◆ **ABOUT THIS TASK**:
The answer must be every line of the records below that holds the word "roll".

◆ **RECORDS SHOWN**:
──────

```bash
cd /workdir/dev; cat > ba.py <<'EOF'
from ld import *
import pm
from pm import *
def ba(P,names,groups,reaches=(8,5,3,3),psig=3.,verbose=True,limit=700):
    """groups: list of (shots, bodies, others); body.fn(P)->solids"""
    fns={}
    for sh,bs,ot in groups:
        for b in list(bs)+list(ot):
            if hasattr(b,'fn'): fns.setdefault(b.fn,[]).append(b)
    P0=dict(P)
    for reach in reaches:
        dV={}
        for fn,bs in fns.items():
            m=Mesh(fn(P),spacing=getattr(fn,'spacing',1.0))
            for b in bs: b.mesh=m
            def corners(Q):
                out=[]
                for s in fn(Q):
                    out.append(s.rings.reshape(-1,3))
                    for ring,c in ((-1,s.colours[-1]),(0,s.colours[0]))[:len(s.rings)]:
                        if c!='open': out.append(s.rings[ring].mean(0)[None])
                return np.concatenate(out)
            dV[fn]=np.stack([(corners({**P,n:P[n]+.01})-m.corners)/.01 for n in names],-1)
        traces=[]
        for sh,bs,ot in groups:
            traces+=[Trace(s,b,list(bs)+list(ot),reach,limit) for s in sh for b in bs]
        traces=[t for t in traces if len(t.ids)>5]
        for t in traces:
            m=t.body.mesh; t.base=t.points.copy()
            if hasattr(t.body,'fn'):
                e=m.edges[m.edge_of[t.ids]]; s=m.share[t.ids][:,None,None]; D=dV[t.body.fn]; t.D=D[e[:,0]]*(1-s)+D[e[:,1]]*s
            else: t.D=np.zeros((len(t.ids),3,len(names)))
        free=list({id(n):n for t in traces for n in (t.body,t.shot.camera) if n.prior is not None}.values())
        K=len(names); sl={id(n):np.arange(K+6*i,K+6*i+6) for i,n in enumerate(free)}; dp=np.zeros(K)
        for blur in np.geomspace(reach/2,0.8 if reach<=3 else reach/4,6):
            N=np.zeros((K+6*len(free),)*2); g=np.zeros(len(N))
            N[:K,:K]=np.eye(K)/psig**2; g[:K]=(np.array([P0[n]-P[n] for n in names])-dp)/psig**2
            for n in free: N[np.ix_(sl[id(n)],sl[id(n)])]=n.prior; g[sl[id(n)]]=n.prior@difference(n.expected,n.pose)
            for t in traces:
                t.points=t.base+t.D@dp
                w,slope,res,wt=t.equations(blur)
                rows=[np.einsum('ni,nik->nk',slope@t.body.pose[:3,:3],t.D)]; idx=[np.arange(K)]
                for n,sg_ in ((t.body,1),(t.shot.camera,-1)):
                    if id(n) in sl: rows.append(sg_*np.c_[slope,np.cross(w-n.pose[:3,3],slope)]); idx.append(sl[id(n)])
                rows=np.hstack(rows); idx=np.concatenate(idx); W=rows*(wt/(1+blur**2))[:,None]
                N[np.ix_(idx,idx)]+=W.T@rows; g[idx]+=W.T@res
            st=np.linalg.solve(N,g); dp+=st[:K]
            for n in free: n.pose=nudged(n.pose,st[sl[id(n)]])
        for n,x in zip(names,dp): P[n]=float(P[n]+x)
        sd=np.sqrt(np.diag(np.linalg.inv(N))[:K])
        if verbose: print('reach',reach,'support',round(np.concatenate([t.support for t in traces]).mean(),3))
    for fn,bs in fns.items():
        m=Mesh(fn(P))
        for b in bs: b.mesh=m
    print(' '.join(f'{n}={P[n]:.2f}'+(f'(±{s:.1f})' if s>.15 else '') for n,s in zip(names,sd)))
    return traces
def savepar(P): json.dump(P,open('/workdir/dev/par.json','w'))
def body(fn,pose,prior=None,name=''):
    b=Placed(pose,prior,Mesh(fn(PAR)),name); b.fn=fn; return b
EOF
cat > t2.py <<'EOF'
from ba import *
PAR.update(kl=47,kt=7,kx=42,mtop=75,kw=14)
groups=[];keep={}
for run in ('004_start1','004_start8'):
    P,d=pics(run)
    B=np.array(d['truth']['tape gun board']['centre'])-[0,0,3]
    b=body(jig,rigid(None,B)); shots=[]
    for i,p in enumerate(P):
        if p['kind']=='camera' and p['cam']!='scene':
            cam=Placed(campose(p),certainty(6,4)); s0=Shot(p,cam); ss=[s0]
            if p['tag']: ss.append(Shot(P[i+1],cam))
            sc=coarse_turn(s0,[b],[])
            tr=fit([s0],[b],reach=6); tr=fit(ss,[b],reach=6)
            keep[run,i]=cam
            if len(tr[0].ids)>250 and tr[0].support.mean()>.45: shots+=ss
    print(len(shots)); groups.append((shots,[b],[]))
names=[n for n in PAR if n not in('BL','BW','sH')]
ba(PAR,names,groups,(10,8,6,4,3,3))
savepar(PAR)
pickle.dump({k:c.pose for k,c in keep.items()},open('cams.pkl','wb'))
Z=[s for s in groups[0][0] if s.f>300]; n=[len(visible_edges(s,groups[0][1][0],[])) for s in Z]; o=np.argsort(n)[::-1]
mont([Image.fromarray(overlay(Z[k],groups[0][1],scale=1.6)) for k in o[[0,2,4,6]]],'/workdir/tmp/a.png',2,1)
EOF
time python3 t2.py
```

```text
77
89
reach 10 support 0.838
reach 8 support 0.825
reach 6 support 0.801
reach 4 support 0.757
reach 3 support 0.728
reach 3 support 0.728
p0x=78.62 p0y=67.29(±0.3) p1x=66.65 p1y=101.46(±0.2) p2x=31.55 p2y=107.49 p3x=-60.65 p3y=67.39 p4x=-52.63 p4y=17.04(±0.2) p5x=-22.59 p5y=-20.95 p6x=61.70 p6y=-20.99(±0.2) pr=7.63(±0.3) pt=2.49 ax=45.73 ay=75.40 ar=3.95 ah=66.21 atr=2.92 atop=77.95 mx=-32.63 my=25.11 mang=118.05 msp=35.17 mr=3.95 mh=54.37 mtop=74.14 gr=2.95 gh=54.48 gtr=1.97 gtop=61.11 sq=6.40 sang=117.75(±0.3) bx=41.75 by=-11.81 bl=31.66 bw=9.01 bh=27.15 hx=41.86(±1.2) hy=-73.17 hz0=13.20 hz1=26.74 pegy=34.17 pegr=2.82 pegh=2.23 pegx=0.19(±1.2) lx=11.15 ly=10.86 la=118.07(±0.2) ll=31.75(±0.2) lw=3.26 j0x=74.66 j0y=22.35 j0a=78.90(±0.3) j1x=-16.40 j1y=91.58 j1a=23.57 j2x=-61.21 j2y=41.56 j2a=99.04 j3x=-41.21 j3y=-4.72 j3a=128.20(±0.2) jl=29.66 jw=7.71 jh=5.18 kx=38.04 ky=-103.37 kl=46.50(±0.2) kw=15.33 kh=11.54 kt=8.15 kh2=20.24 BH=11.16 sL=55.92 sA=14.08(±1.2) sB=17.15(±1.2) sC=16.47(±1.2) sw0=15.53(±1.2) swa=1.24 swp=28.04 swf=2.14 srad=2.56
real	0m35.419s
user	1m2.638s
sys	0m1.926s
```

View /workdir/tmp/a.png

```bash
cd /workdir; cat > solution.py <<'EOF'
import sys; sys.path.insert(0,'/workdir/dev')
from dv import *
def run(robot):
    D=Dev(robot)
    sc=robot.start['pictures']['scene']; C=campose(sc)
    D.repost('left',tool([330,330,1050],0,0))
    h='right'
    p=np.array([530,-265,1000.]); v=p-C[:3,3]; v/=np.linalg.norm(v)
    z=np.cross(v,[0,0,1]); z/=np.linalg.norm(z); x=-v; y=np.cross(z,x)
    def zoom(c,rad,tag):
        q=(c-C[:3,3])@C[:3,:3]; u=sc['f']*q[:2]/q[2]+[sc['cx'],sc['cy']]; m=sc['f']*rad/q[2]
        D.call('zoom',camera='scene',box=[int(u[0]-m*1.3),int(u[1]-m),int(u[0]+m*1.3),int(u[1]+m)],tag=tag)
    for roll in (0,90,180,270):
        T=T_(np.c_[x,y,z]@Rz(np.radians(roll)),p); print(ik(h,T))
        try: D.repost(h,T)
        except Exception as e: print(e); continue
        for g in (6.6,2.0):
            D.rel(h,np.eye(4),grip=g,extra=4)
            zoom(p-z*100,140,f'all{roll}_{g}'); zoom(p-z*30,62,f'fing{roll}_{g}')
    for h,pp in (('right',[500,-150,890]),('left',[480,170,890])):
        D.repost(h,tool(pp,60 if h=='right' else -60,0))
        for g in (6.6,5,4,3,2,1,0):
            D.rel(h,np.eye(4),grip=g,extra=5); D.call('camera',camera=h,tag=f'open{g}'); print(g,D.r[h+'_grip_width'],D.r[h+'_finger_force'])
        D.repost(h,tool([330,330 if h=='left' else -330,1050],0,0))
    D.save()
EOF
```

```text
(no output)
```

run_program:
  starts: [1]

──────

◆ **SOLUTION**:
    for roll in (0,90,180,270):
        T=T_(np.c_[x,y,z]@Rz(np.radians(roll)),p); print(ik(h,T))
            zoom(p-z*100,140,f'all{roll}_{g}'); zoom(p-z*30,62,f'fing{roll}_{g}')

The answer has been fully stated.